Although not all schools have such explicit behaviour policies, this is a pattern that is being repeated across the nation, with exclusions of autistic children rising by a third over the past year. This is clearly in opposition to legislation designed to support inclusion, such as the Equality Act 2010 and the Children and Families Act 2014. If our government are now signalling that they are willing to flirt with the concept of eugenics in a poorly understood attempt to ‘raise standards’, we are all in great danger.

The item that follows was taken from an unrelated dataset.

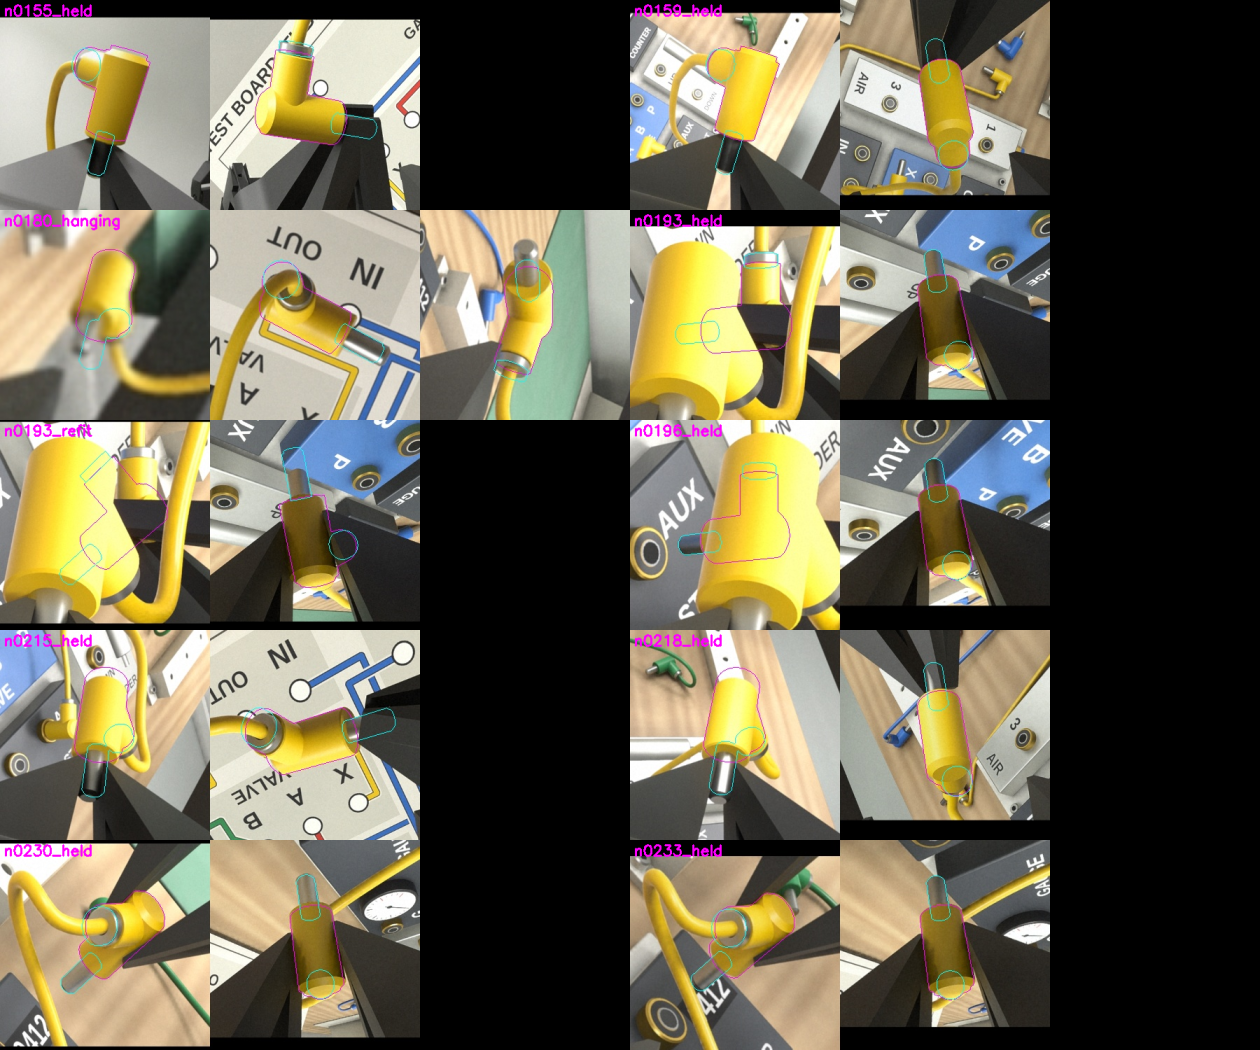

As Kenny Fries asks in his article The first victims of the Nazis were disabled: ‘What kind of society do we want to be? Those of us who live with disabilities are at the forefront of the larger discussion of what constitutes a valued life.’ We are already feeling the first gusts of an icy wind blowing along the Westminster corridors of power. In the world famous words of Martin Niemöller:
First they came for the Socialists, and I did not speak out—
Because I was not a Socialist.
Then they came for the Trade Unionists, and I did not speak out—
Because I was not a Trade Unionist.
Then they came for the Jews, and I did not speak out—
Because I was not a Jew.
Then they came for me—and there was no one left to speak for me.
It is time for us all to speak out in support of inclusion, as loudly as we can.